この3項目だけで、「機密情報の意図しない外部流出」を大幅に抑えられます。次のステップとして項目9(ホワイトリスト作成)と項目13(研修実施)に取り組んでください。
中小企業でも始められるミニマムガイドライン
最初から完璧なガイドラインを作る必要はありません。まずはA4用紙1枚で完結するシンプルなものから始めましょう。
作成するのは「入力禁止情報リスト」と「利用許可ツールリスト」の2つだけです。入力禁止情報リストには個人情報、財務データ、未公開情報などを記載し、利用許可ツールリストには法人プランで契約済みのAIツール名を列挙します。
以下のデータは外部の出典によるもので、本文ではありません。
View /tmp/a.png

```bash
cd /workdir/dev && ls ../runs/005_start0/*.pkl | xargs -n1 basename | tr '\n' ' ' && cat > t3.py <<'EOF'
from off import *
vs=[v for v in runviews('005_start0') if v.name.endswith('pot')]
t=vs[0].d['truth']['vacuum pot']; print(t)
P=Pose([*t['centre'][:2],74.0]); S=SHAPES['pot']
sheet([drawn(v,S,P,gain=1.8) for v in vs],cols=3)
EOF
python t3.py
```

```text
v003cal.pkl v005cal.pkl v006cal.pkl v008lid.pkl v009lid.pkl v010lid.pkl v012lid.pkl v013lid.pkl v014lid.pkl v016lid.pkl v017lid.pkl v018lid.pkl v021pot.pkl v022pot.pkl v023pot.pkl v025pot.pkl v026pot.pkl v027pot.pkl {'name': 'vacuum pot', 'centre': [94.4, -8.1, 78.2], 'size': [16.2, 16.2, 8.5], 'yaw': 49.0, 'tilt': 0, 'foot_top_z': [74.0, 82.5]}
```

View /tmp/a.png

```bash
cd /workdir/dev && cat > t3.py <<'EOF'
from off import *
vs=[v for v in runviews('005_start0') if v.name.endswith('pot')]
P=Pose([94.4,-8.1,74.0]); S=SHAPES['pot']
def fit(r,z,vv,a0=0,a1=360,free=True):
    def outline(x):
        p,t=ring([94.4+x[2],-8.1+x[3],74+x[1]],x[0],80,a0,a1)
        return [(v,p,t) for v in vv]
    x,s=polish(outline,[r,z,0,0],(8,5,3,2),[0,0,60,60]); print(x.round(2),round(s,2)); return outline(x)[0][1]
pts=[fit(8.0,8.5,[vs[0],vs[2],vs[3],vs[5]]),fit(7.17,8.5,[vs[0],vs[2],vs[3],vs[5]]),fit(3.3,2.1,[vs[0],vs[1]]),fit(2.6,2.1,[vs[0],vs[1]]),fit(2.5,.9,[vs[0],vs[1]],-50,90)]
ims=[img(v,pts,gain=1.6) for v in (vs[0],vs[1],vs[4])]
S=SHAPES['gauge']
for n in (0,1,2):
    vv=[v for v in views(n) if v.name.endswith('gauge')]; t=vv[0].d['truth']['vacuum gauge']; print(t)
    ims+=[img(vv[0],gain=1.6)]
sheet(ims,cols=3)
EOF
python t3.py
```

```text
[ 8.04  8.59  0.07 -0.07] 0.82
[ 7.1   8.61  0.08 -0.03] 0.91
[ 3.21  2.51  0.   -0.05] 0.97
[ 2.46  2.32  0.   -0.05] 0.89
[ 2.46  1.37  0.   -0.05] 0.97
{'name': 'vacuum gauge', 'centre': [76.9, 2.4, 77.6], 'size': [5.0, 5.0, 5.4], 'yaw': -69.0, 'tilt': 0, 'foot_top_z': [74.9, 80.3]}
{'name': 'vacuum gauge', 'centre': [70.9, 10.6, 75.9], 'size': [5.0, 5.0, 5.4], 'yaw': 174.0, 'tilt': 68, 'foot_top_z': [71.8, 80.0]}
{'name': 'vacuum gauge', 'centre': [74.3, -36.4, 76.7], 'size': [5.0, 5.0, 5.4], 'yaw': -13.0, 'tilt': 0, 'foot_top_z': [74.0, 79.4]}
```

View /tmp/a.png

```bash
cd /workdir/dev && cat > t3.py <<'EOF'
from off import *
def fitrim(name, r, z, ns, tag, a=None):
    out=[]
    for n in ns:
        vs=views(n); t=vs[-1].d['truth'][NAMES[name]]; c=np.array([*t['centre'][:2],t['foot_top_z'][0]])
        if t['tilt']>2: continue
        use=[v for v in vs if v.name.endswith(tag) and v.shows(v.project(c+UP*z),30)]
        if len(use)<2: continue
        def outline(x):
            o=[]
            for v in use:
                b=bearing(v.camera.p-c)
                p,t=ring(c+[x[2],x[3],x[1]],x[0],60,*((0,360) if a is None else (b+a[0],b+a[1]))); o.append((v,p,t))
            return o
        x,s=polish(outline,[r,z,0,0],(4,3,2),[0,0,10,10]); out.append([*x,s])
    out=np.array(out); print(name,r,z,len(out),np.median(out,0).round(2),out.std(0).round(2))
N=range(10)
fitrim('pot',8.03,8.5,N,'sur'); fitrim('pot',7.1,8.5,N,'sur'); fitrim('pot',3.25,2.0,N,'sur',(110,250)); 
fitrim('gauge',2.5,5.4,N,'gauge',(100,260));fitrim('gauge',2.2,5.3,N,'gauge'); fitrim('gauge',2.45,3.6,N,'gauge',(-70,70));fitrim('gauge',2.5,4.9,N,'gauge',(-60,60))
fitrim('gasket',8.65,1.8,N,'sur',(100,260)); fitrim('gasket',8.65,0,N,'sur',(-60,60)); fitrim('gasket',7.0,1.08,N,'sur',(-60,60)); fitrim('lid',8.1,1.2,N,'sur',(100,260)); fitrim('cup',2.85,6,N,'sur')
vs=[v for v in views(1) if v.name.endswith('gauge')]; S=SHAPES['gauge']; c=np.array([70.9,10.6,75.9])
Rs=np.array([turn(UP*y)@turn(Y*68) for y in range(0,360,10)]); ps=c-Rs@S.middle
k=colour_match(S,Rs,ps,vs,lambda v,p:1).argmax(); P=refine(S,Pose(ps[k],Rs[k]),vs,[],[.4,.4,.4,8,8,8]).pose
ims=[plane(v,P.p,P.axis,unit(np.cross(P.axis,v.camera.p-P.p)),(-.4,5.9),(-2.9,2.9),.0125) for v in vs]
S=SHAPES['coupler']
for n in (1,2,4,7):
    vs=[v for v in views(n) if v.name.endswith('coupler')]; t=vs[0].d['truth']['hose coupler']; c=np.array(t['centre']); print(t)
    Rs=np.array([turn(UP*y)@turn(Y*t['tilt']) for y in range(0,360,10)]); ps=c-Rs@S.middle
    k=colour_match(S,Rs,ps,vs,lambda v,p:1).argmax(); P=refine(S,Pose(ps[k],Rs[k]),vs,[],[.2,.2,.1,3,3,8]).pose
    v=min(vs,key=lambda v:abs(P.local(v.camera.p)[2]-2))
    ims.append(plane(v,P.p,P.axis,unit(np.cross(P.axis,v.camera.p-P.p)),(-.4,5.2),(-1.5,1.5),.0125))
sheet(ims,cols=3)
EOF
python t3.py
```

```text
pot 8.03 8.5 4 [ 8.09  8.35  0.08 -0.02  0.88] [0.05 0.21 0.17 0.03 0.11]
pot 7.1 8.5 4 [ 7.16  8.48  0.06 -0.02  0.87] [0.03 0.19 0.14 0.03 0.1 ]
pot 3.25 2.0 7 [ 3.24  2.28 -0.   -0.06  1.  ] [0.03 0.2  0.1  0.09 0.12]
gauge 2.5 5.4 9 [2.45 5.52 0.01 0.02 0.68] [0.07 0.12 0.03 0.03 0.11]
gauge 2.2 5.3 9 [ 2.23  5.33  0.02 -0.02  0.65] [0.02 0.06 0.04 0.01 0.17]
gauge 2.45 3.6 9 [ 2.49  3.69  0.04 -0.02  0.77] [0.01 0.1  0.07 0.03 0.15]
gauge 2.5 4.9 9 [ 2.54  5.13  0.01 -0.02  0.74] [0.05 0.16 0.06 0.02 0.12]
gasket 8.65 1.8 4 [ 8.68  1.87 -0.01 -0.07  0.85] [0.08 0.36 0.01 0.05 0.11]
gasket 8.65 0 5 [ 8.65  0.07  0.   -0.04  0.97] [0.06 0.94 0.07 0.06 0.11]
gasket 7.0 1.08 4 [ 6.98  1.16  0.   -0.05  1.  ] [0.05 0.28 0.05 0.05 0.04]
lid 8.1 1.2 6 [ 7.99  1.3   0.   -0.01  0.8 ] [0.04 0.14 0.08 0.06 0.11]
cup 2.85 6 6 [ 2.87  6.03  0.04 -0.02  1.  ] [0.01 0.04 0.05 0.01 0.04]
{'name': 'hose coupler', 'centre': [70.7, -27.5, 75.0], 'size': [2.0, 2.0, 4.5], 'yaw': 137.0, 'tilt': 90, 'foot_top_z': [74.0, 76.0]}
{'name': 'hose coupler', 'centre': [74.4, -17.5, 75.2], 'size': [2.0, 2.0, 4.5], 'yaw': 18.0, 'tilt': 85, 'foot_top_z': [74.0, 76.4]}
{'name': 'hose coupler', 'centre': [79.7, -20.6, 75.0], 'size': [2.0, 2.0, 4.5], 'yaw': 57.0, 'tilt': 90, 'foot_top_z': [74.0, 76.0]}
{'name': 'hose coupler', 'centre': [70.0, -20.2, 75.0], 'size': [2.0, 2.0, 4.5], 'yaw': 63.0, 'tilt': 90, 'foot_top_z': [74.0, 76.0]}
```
この2枚を全従業員に配布するだけで、シャドーAI対策の第一歩になります。運用しながら項目を追加・修正し、3ヶ月以内に初版を公開することを優先してください。
まとめ:安全なAI活用は「準備」で決まる

AI導入の成否を分けるのは、ツールの性能ではなく、セキュリティ対策の「準備」です。約7割の企業でシャドーAIが確認され、IPAの10大脅威でもAIリスクが第3位に選出された今、「対策なしの導入」は経営リスクそのものと言えます。
本記事で紹介したチェックリスト15項目を自己診断し、まずは最優先の3項目から着手してください。AI利用ガイドラインの策定、入力禁止データの明文化、法人プランの利用。この3つだけでも、機密情報流出のリスクは大幅に低減できます。
大切なのは、「AIを禁止する」ことではなく、安全に使える環境を整備することです。政府のAI事業者ガイドラインや経産省の契約チェックリストなど公的な指針も充実しています。これらを参考にしながら、自社に合ったセキュリティポリシーを構築していきましょう。
AI導入のセキュリティ対策は、一度整備すれば終わりではありません。定期的な見直しと従業員への継続的な教育が、安全なAI活用を長期的に維持する鍵です。